As Martinovics moved back into the room’s light his face seemed more hollow than before, the hand on the doorjamb like lines of chalk. Then the door closed.
7
Roman put his hands on the window and leaned toward the river. On the far bank a utility plant loosed deceptively white puffs of smoke into the sky. She’d been asleep when he came home and gone when he woke up, so he hadn’t told Dany yet that they weren’t going. The wind tugged the puffs free of their giant stacks and carried them like orphans to the sea.
Breakfast was meat fried with garlic and onions. He took the pan and a fork with him back to the window and watched again while he ate.
Toothpaste turned the garlic sour and he cut himself shaving. His body was nearly hairless, but he had a beard that dulled one razor blade a day. When he was dressed he gave the nick a last look in the mirror, avoiding his eyes. Before leaving, he removed his tie and exchanged his suit coat for a leather jacket.
On the street nothing changed. The same neighbor walking the same brace of clipped white poodles was at the corner. Her coat was white with rings of white fur and raised the usual grim possibility in his mind. She smiled at him because he always seemed happy to see her.
He found Kore in a garage. A dozen Gypsies stood around while two others carved stolen cars with acetylene torches. Kore sat disconsolately on an oil drum.
“You heard.”
Kore nodded. His clothes seemed more battered than ever.
“It’s only another week,” Roman pointed out as much for his own sake as Kore’s.
A torch’s blue-and-white flame burned through the fender of a Jaguar. The fender fell on a waiting blanket. On the ground in an unrolled pack were the tools of the trade: the lock drill called a slapper, hooks for passing through windows to lift lock
s and rings of manufacturers’ master keys. A gaja dealer arrived and stood on the side without a welcome. He stared at Roman, who was immaculate in contrast to the other Gypsies.
“There are too many complications around you, Romano,” Kore observed at last. “With every light another color.”
Serious Romany was a language of metaphors and Kore was very serious.
“A man can ride two horses only so long. Each day I see you are more with them than us. First the girl and then the police. Maybe you want to be the first Gypsy in their heaven?”
Enviously Roman watched the men dismantling the sports car. Even in their iron masks they followed tradition. For hundreds of years nobles commissioned Gypsies to “buy” horses for them, then asked in what direction it would be unwise to ride. There hadn’t been many Gypsy antique dealers.
“Give me another week, Kore. Then I’ll be free.”
Kore’s eyes showed skepticism but he softened.
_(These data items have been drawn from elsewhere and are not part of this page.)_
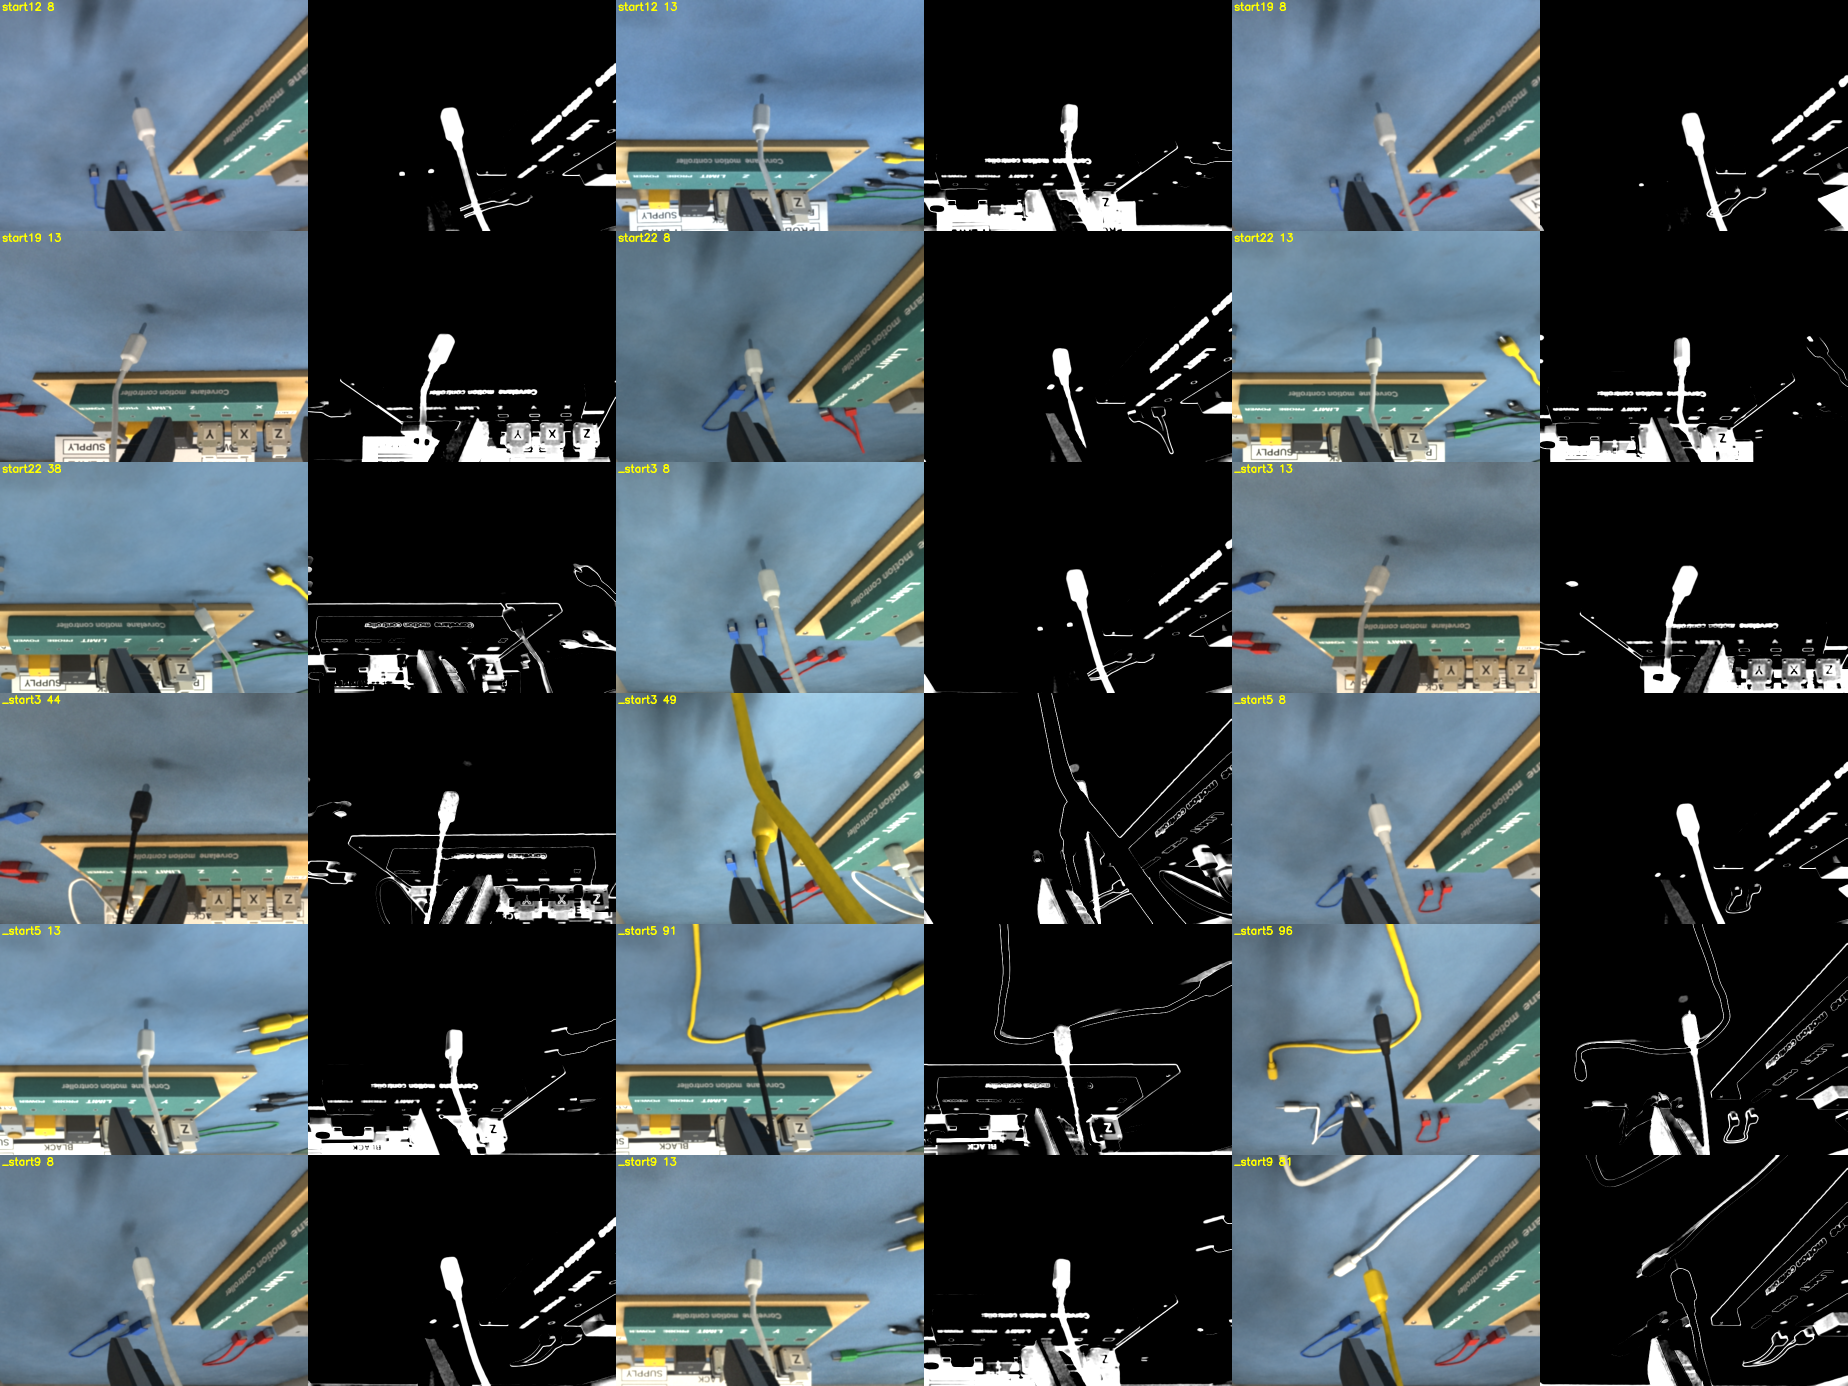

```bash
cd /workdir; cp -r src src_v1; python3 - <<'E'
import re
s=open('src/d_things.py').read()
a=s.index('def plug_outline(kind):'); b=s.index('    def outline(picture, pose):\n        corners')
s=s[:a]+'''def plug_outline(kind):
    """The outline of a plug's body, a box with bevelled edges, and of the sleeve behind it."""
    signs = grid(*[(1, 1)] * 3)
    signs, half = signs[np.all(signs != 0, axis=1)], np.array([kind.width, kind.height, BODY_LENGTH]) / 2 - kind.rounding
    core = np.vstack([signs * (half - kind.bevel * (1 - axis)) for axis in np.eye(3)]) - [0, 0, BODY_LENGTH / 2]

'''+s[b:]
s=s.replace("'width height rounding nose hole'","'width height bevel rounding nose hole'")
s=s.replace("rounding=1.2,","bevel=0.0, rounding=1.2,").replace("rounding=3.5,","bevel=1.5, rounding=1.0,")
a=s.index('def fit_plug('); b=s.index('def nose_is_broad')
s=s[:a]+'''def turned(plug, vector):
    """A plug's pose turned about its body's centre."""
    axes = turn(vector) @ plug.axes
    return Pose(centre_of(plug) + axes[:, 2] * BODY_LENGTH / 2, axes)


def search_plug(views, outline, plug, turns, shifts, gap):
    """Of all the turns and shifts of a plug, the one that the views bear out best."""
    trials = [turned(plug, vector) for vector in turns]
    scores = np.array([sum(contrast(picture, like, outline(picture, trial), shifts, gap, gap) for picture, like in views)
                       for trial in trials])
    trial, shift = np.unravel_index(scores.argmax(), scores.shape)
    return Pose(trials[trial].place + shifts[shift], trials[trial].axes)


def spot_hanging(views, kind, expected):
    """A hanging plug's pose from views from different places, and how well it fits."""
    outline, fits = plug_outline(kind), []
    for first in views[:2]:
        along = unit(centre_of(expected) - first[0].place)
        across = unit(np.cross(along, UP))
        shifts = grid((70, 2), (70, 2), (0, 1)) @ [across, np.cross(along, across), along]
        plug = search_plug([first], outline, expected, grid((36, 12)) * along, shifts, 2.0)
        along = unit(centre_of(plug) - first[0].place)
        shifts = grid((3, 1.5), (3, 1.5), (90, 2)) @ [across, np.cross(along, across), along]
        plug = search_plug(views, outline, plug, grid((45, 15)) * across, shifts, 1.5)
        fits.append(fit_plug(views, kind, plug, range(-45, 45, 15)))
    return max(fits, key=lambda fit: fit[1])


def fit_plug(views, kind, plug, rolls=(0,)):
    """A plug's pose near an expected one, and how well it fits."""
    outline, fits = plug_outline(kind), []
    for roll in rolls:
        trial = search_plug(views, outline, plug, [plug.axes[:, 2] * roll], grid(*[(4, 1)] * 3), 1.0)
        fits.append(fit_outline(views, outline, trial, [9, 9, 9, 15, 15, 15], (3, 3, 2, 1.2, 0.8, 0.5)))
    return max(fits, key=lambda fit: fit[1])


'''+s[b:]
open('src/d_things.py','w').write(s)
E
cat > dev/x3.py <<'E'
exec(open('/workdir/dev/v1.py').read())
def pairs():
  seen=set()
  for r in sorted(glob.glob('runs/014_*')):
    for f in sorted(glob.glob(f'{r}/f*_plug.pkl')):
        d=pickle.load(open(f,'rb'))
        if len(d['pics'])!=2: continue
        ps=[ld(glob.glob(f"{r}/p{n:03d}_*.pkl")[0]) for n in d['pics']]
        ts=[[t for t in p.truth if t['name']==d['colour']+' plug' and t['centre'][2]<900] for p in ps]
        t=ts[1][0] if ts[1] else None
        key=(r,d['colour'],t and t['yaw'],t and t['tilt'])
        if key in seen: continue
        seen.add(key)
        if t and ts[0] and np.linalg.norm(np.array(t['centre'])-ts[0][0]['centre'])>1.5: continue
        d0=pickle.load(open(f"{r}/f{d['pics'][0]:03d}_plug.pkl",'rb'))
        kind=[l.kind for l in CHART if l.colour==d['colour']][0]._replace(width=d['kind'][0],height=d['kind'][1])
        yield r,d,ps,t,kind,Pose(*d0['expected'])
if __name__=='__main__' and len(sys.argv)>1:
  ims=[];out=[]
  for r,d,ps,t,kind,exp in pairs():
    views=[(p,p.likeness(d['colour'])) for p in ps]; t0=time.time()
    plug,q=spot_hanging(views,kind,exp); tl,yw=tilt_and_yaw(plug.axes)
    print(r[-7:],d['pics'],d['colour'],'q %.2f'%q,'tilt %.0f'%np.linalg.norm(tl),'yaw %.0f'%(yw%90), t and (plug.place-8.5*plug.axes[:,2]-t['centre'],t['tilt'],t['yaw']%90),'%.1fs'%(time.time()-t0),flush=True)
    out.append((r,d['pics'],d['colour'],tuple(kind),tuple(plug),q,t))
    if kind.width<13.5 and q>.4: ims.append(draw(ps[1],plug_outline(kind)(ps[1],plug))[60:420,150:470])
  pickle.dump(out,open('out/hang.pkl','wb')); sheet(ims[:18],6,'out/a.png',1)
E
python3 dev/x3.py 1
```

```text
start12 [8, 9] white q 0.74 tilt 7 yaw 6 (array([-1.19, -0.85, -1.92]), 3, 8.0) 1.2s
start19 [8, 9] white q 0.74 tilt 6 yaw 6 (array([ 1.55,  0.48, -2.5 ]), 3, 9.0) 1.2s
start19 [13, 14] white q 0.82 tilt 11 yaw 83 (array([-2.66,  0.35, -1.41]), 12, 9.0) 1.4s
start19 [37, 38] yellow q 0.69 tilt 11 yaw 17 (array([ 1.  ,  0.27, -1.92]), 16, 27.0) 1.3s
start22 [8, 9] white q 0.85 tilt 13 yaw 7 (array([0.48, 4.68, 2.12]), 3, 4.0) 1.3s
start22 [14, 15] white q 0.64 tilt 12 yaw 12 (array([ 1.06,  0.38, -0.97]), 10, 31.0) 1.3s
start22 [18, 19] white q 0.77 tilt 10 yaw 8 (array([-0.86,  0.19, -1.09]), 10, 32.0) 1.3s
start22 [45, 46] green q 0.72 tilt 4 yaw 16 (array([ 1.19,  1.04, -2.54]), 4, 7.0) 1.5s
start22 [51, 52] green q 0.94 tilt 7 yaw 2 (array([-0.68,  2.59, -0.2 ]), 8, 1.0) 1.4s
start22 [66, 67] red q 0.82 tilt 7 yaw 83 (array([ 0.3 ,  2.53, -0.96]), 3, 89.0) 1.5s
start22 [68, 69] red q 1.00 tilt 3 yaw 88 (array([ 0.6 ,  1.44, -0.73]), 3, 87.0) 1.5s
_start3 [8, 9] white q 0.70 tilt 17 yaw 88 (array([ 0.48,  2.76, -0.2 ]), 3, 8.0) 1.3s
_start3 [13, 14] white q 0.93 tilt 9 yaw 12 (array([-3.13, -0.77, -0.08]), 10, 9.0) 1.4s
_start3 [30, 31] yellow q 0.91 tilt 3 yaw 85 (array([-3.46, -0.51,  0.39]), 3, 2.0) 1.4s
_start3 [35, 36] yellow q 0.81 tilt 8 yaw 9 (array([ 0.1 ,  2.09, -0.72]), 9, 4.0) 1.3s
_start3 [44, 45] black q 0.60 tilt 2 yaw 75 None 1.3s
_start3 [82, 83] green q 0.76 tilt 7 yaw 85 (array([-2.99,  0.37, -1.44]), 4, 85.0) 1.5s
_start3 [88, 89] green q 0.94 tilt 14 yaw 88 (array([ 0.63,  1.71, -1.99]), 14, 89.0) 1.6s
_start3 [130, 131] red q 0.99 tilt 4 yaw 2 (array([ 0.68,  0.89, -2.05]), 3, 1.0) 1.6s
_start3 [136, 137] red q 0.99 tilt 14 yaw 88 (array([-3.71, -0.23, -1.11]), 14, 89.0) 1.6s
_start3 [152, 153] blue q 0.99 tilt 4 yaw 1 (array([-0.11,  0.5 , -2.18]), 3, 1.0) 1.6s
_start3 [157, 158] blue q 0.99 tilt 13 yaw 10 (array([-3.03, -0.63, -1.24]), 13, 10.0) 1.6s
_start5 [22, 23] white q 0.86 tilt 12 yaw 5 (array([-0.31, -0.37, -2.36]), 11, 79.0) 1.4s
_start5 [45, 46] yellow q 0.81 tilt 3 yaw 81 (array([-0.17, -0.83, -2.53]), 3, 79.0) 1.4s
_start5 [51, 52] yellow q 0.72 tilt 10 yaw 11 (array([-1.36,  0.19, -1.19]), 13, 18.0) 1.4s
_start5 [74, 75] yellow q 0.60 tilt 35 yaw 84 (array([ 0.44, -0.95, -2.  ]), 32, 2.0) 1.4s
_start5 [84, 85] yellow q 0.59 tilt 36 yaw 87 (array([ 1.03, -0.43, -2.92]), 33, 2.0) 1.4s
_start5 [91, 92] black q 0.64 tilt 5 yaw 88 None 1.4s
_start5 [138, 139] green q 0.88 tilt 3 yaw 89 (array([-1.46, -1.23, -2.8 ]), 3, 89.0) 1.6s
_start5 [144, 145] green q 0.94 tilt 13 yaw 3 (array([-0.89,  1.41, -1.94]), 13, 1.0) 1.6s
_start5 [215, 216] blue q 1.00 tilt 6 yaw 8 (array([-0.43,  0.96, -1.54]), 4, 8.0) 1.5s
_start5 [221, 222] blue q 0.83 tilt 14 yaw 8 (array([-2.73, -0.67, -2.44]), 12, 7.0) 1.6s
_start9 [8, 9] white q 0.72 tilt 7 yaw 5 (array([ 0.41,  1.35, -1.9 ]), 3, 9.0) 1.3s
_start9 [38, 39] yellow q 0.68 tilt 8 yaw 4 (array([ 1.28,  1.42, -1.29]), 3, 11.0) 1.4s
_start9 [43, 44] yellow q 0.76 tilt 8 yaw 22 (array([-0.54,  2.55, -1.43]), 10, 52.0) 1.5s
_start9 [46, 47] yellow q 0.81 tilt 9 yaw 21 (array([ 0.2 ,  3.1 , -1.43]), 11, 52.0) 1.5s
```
“I hear you’re working with Hungarians. I can get you a gun.” He gestured at the car dealer.
“No, thanks.”
“I forget. You don’t even carry a proper knife.”
Kore raised his hands. There was nothing more he could do.
“What are you going to do?” one of the Gypsies asked when Roman was gone.
Kore raised his hands again with frustration. “I’ll wait.”
* * *
The car Odrich rented was a Chrysler Charger. He drove it to a garage rented beforehand by one of his men, a tall blond named Karl. Karl was waiting, dressed in work coveralls.
When the garage door closed behind him, Odrich turned on the headlights. On each side of the grille, panels rolled up to reveal the lights. Odrich turned off the ignition.
“It’s best to take the spring out entirely,” he said. “We can tape the crown in.”
Phillips screws collected in Karl’s hand as he worked on the left headlight. Once it was loose he pulled it out to hang by its wires over the bumper.
“And from the car to the church, Papa?” he asked. “Have you resolved that yet?”
“Yes. That antique dealer stays on my mind and it came to me while I was thinking of him, so at least he’s served us that purpose. We use a perfectly simple method. The crown goes underwater.”